By the time they had readied themselves, there was not much left on the floor; a bayonet, the odd battle bowler and several pieces of webbing lay unclaimed.
Mercy went through the webbing pockets pulling out spare ammunition and the odd grenade and redistributing them.
By the time they were fully and correctly attired, they felt whole again, each item adding a little to their fortitude.
When they were ready, Everson instinctively looked at his wristwatch. “Stand by,” he said, for no other reason than habit. Whatever they were about to face, they were as ready for it as they would ever be.
Atkins felt he could almost be back in the trenches, staring at the hated ladders, waiting for zero hour.
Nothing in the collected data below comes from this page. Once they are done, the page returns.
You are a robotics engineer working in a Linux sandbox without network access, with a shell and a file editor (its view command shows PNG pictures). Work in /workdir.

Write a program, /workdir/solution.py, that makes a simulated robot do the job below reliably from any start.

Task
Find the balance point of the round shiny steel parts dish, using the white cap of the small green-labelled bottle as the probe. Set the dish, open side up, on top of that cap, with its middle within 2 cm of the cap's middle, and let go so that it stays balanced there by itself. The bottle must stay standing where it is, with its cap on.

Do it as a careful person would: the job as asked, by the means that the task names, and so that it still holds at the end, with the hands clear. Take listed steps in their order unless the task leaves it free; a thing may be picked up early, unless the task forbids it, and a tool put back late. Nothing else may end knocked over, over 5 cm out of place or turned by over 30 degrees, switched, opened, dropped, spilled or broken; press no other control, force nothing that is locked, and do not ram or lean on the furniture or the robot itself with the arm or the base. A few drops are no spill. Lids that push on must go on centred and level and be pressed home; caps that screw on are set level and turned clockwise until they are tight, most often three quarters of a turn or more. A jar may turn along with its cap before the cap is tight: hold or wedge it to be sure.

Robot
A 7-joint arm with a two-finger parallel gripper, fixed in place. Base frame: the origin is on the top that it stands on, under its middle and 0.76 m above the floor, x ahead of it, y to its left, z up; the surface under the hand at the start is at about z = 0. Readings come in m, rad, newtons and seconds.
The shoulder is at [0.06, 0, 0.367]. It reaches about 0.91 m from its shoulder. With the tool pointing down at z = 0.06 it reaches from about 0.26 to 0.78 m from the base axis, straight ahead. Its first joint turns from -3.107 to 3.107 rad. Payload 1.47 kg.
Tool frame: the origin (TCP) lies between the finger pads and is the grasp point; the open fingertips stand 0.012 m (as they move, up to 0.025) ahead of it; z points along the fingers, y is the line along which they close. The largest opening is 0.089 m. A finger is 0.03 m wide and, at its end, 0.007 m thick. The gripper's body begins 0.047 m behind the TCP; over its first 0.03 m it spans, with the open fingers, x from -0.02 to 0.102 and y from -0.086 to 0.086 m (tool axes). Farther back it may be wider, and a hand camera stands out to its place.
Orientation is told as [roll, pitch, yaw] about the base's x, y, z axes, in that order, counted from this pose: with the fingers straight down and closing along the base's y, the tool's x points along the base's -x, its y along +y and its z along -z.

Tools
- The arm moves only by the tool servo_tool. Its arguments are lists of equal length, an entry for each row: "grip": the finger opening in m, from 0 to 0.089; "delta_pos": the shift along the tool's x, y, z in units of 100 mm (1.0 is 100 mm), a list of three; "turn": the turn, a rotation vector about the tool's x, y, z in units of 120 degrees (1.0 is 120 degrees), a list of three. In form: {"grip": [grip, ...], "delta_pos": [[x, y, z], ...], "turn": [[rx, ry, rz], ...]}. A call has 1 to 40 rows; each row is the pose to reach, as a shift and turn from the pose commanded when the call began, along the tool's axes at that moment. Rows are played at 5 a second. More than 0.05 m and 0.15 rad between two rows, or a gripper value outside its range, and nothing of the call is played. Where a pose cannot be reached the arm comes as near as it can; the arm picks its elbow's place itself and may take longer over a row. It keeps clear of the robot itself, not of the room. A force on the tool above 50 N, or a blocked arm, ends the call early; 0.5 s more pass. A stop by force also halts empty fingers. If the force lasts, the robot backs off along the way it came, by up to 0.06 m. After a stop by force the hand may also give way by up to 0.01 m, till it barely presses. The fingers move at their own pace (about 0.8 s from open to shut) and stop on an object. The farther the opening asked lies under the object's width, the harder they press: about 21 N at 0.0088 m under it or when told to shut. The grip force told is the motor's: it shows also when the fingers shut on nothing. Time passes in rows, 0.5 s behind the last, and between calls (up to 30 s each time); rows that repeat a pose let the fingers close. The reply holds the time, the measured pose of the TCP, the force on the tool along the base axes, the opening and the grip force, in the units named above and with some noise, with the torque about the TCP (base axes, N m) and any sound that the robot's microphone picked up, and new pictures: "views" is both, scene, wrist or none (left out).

He stood by the living door, through which they could hear chanting and carapace-beating. It began to recoil and open, shrivelling back towards the walls of the circular opening.
A breeze blew down the tunnel towards them, carrying on it the sound of massed chatts… and something else: the smell of blood and shit and cordite.
For a few seconds, the men hesitated, though not from any sense of wind-up or funk. Atkins and the others turned their eyes to Everson, who stepped forward to the van. If they were going to go ‘over the top,’ they would go when he gave the order and not before.
Instinctively, Everson put his whistle to his lips and blew. Holding his sword and drawing his pistol, he began to walk down the tunnel and his men followed.
IN THE CANYON, Sergeant Dixon balanced on a block of unstable scree and glared at the ruddy-faced Buckley, hunched over his precious wooden box of tricks by the metal wall, a hand cupped over one of the earphones clamped to his head.
They had tried repeatedly, at different times of the day, with the same result. Dixon shifted his weight. The rocks clattered under his feet.
Buckley turned and shot him a dirty look. “Shhh.”
Dixon glowered but bit his tongue.
The signalman finally pulled the earphones down around his neck, looked up at Dixon and shook his head.
“I’ve not heard a peep, Sarn’t. But maybe that just means they’re not doing anything the equipment can pick up.”
“Is there anything else we can do?”
“Well, I could try sending a telegraph. If there’s anybody inside listening, they might pick it up. Unless you have any better ideas, Sarn’t.”
He couldn’t see the point of trying, but Lieutenant Everson would want a full report on his return. It wasn’t as if they had anything better to do. The mystery of the wall was fast beginning to lose its allure.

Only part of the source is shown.